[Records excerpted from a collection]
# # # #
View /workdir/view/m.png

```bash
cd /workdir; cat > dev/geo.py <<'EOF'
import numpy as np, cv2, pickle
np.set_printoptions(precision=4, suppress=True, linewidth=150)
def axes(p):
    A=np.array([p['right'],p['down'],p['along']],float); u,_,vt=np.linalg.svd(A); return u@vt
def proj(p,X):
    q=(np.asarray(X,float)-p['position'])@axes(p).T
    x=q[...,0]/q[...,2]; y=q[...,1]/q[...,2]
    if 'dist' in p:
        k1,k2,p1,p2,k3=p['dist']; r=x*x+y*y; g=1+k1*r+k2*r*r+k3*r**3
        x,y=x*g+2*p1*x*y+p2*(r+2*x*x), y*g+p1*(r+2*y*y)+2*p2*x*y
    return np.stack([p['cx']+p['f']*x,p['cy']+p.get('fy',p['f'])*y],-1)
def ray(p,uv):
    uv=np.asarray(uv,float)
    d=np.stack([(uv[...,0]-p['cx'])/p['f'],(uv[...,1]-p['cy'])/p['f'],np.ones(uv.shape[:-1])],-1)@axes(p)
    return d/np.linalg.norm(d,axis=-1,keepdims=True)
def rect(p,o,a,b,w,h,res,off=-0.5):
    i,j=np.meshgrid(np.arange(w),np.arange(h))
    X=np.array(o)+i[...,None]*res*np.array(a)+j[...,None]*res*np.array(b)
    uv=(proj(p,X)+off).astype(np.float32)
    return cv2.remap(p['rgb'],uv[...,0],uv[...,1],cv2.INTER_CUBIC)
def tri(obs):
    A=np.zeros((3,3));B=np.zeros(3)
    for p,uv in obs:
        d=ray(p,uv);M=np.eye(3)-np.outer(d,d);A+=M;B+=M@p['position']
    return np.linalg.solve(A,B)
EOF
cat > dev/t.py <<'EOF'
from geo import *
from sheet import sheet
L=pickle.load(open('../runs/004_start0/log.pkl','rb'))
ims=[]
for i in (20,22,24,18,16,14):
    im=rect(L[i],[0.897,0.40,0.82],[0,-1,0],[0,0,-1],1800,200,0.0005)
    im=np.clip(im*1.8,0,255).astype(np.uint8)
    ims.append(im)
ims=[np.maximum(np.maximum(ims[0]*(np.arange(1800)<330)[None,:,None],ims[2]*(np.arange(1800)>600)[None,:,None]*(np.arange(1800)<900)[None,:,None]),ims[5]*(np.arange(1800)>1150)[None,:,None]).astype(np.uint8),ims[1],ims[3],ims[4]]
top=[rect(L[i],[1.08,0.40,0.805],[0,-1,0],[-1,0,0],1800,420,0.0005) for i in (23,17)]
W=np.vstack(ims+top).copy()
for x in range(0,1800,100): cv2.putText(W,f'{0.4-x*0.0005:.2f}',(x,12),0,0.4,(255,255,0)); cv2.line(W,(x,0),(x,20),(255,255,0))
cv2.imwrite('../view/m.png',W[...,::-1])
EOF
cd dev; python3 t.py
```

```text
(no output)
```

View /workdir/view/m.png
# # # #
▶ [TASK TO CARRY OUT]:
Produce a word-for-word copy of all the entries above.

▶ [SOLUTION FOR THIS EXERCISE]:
View /workdir/view/m.png

```bash
cd /workdir; cat > dev/geo.py <<'EOF'
import numpy as np, cv2, pickle
np.set_printoptions(precision=4, suppress=True, linewidth=150)
def axes(p):
    A=np.array([p['right'],p['down'],p['along']],float); u,_,vt=np.linalg.svd(A); return u@vt
def proj(p,X):
    q=(np.asarray(X,float)-p['position'])@axes(p).T
    x=q[...,0]/q[...,2]; y=q[...,1]/q[...,2]
    if 'dist' in p:
        k1,k2,p1,p2,k3=p['dist']; r=x*x+y*y; g=1+k1*r+k2*r*r+k3*r**3
        x,y=x*g+2*p1*x*y+p2*(r+2*x*x), y*g+p1*(r+2*y*y)+2*p2*x*y
    return np.stack([p['cx']+p['f']*x,p['cy']+p.get('fy',p['f'])*y],-1)
def ray(p,uv):
    uv=np.asarray(uv,float)
    d=np.stack([(uv[...,0]-p['cx'])/p['f'],(uv[...,1]-p['cy'])/p['f'],np.ones(uv.shape[:-1])],-1)@axes(p)
    return d/np.linalg.norm(d,axis=-1,keepdims=True)
def rect(p,o,a,b,w,h,res,off=-0.5):
    i,j=np.meshgrid(np.arange(w),np.arange(h))
    X=np.array(o)+i[...,None]*res*np.array(a)+j[...,None]*res*np.array(b)
    uv=(proj(p,X)+off).astype(np.float32)
    return cv2.remap(p['rgb'],uv[...,0],uv[...,1],cv2.INTER_CUBIC)
def tri(obs):
    A=np.zeros((3,3));B=np.zeros(3)
    for p,uv in obs:
        d=ray(p,uv);M=np.eye(3)-np.outer(d,d);A+=M;B+=M@p['position']
    return np.linalg.solve(A,B)
EOF
cat > dev/t.py <<'EOF'
from geo import *
from sheet import sheet
L=pickle.load(open('../runs/004_start0/log.pkl','rb'))
ims=[]
for i in (20,22,24,18,16,14):
    im=rect(L[i],[0.897,0.40,0.82],[0,-1,0],[0,0,-1],1800,200,0.0005)
    im=np.clip(im*1.8,0,255).astype(np.uint8)
    ims.append(im)
ims=[np.maximum(np.maximum(ims[0]*(np.arange(1800)<330)[None,:,None],ims[2]*(np.arange(1800)>600)[None,:,None]*(np.arange(1800)<900)[None,:,None]),ims[5]*(np.arange(1800)>1150)[None,:,None]).astype(np.uint8),ims[1],ims[3],ims[4]]
top=[rect(L[i],[1.08,0.40,0.805],[0,-1,0],[-1,0,0],1800,420,0.0005) for i in (23,17)]
W=np.vstack(ims+top).copy()
for x in range(0,1800,100): cv2.putText(W,f'{0.4-x*0.0005:.2f}',(x,12),0,0.4,(255,255,0)); cv2.line(W,(x,0),(x,20),(255,255,0))
cv2.imwrite('../view/m.png',W[...,::-1])
EOF
cd dev; python3 t.py
```

```text
(no output)
```

View /workdir/view/m.png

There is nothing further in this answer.